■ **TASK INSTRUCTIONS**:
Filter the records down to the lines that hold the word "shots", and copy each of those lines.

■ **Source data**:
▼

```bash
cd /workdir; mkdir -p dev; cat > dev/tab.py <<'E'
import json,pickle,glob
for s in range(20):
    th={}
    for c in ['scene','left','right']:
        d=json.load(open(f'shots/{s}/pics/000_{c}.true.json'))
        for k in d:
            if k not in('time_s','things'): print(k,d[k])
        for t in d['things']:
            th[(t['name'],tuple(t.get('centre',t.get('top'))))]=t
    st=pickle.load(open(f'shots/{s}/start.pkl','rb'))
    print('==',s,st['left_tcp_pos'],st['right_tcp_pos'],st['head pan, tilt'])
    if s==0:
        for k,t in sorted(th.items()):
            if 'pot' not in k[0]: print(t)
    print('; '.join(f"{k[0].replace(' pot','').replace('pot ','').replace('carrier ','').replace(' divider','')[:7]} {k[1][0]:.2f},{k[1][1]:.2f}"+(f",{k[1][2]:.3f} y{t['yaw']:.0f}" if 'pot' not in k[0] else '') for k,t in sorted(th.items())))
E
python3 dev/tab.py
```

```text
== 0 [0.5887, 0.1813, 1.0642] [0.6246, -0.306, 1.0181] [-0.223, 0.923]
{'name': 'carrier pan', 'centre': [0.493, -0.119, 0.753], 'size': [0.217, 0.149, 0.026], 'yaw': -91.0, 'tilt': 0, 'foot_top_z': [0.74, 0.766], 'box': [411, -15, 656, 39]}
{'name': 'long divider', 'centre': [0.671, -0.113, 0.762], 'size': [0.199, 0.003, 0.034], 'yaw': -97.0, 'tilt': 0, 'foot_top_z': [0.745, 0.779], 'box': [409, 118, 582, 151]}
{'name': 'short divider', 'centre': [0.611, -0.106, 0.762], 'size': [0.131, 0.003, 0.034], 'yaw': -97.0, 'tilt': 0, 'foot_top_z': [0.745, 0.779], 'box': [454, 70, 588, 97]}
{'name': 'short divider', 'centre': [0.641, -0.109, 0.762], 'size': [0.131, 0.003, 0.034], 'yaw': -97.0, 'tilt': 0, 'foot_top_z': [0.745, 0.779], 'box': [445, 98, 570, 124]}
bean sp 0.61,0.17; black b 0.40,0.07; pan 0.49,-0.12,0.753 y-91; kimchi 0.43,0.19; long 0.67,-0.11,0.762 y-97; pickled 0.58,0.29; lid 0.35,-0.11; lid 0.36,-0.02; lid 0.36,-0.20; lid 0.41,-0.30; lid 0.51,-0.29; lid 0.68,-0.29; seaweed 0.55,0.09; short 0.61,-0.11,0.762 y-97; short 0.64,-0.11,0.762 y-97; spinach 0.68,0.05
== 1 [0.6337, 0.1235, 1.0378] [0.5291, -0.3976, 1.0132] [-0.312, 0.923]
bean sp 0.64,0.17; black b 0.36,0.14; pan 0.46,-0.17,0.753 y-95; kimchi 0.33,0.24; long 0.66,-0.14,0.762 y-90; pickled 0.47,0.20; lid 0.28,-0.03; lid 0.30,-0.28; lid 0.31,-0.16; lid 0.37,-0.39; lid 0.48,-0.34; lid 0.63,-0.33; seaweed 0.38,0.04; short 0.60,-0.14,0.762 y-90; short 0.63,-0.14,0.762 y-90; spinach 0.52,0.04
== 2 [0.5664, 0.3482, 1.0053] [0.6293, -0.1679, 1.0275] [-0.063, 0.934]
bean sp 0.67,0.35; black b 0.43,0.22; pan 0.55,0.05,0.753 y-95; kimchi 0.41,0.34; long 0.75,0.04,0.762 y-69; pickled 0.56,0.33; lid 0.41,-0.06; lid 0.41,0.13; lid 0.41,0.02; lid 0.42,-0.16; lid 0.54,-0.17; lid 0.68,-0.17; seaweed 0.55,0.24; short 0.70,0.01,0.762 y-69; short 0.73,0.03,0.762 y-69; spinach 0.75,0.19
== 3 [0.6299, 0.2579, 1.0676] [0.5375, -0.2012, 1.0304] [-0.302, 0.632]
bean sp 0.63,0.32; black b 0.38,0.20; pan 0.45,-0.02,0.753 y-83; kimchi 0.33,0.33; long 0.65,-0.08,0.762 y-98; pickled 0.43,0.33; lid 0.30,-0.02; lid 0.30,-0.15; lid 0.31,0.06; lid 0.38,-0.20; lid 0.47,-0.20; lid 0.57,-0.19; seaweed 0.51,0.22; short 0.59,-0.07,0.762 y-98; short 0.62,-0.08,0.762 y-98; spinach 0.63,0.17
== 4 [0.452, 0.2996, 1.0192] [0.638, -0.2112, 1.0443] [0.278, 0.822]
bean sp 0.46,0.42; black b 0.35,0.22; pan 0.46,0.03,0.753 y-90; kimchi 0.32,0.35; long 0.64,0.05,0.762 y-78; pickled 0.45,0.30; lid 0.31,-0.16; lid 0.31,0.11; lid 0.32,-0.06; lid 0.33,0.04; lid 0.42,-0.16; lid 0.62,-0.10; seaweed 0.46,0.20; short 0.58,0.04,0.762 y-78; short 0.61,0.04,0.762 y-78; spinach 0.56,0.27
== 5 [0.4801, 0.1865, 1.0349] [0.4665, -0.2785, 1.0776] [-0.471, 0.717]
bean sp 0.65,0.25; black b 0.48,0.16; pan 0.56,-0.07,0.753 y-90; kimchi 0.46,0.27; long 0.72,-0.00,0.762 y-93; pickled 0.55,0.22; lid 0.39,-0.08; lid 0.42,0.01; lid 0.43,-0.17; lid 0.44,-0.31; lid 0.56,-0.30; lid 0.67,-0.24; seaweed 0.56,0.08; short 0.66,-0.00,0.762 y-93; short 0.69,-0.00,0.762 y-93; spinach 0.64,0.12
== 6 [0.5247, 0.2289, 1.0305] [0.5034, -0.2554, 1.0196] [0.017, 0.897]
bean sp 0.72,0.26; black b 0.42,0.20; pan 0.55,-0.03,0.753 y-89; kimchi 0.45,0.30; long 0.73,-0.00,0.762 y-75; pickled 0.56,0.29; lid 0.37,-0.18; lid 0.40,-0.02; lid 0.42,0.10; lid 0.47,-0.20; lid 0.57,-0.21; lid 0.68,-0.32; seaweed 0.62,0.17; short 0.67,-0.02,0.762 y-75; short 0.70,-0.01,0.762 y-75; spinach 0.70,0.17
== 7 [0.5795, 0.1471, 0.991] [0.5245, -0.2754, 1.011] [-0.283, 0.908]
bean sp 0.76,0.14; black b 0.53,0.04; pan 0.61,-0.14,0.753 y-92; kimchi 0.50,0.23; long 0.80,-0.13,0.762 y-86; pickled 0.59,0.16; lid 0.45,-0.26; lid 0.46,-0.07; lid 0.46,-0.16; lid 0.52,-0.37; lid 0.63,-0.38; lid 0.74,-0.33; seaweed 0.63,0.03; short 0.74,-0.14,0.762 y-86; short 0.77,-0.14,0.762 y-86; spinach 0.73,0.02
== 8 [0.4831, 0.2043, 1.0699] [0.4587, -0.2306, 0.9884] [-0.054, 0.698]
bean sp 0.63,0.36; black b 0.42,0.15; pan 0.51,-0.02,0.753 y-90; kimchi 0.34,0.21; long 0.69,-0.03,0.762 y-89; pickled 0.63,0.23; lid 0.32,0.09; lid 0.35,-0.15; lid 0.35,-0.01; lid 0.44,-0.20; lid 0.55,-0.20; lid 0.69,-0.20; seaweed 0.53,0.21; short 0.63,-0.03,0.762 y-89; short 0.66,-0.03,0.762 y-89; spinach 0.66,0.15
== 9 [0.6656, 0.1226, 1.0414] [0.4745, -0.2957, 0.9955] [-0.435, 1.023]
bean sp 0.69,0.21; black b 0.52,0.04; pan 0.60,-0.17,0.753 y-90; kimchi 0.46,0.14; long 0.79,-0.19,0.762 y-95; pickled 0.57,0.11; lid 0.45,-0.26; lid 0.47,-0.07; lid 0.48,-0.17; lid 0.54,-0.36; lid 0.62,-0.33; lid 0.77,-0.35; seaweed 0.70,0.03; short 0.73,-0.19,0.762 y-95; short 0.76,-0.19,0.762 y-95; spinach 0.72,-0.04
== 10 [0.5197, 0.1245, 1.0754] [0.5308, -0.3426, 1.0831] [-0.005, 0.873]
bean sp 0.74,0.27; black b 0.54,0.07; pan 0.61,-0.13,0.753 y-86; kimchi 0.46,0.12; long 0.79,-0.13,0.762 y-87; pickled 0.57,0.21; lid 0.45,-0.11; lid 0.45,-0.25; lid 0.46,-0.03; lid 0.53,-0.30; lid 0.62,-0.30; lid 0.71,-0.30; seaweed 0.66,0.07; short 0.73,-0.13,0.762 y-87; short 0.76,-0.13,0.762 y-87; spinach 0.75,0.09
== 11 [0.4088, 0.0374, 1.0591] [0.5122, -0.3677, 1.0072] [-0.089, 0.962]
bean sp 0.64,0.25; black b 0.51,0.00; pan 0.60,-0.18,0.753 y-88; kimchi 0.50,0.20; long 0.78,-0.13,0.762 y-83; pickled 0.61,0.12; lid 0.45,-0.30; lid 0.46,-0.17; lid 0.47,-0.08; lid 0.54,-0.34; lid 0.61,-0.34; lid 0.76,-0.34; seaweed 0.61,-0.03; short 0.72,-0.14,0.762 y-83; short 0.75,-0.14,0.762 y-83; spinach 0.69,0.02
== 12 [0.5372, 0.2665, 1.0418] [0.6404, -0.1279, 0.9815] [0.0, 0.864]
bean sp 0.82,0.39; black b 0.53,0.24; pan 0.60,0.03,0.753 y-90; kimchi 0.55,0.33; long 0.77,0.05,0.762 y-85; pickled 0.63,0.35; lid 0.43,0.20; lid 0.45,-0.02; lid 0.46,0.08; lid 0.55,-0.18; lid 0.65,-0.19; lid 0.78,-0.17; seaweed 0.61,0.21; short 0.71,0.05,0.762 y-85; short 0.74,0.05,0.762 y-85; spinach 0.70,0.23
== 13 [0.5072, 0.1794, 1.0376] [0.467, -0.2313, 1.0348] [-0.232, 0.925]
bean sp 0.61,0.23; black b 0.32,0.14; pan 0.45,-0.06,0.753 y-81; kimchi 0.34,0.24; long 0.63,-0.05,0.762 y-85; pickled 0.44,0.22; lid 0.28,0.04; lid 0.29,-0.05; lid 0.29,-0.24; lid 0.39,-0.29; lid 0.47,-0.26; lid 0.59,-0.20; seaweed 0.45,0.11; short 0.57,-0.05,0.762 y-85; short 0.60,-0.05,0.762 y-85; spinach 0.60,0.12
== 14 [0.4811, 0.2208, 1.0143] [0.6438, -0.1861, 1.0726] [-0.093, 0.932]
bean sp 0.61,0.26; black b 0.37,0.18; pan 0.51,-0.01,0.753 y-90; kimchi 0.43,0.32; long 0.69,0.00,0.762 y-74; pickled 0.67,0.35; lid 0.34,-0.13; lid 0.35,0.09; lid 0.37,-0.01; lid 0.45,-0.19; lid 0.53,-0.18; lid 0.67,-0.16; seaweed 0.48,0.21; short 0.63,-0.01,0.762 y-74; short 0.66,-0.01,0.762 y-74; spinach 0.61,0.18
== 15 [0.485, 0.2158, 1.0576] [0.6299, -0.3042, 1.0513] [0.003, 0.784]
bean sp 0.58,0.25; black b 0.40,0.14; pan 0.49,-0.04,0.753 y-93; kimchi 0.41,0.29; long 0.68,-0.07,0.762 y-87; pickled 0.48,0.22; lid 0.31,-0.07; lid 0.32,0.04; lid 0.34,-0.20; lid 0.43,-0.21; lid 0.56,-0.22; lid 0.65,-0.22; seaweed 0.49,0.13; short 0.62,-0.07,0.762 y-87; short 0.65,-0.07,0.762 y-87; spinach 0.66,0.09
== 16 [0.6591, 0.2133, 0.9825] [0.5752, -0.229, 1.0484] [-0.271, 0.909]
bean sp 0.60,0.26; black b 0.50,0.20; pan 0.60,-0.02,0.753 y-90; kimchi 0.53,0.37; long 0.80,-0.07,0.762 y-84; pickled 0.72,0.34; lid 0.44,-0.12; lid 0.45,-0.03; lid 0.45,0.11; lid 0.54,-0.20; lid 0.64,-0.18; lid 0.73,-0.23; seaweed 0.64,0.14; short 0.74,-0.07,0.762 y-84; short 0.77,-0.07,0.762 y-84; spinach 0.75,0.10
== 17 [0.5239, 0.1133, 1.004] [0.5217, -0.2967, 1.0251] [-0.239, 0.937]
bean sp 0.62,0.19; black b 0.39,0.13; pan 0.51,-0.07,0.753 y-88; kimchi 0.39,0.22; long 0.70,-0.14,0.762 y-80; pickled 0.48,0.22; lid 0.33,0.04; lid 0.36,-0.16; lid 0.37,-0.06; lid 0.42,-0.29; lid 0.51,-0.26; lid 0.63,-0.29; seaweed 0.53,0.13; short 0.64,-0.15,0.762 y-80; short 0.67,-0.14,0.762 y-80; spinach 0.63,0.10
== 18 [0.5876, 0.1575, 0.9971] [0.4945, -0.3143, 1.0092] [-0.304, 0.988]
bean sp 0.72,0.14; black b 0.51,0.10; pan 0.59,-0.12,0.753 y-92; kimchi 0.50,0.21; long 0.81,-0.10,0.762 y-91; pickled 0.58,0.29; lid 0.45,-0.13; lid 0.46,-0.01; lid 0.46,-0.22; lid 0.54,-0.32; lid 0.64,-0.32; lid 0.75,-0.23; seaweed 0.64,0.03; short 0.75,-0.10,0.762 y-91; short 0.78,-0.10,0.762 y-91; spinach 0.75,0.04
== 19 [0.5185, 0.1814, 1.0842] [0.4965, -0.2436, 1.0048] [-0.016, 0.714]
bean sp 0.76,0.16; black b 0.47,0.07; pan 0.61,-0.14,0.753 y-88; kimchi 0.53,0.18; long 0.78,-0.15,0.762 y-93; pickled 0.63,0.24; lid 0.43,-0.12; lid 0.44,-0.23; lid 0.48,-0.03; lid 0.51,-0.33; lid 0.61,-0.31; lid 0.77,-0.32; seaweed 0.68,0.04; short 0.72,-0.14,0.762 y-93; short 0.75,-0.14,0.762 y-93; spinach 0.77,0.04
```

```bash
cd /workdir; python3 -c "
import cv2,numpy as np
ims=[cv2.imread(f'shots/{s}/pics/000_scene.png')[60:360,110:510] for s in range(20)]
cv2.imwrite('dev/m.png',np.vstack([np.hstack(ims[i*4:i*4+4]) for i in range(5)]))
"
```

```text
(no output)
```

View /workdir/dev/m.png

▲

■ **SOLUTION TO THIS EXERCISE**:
        d=json.load(open(f'shots/{s}/pics/000_{c}.true.json'))
    st=pickle.load(open(f'shots/{s}/start.pkl','rb'))
ims=[cv2.imread(f'shots/{s}/pics/000_scene.png')[60:360,110:510] for s in range(20)]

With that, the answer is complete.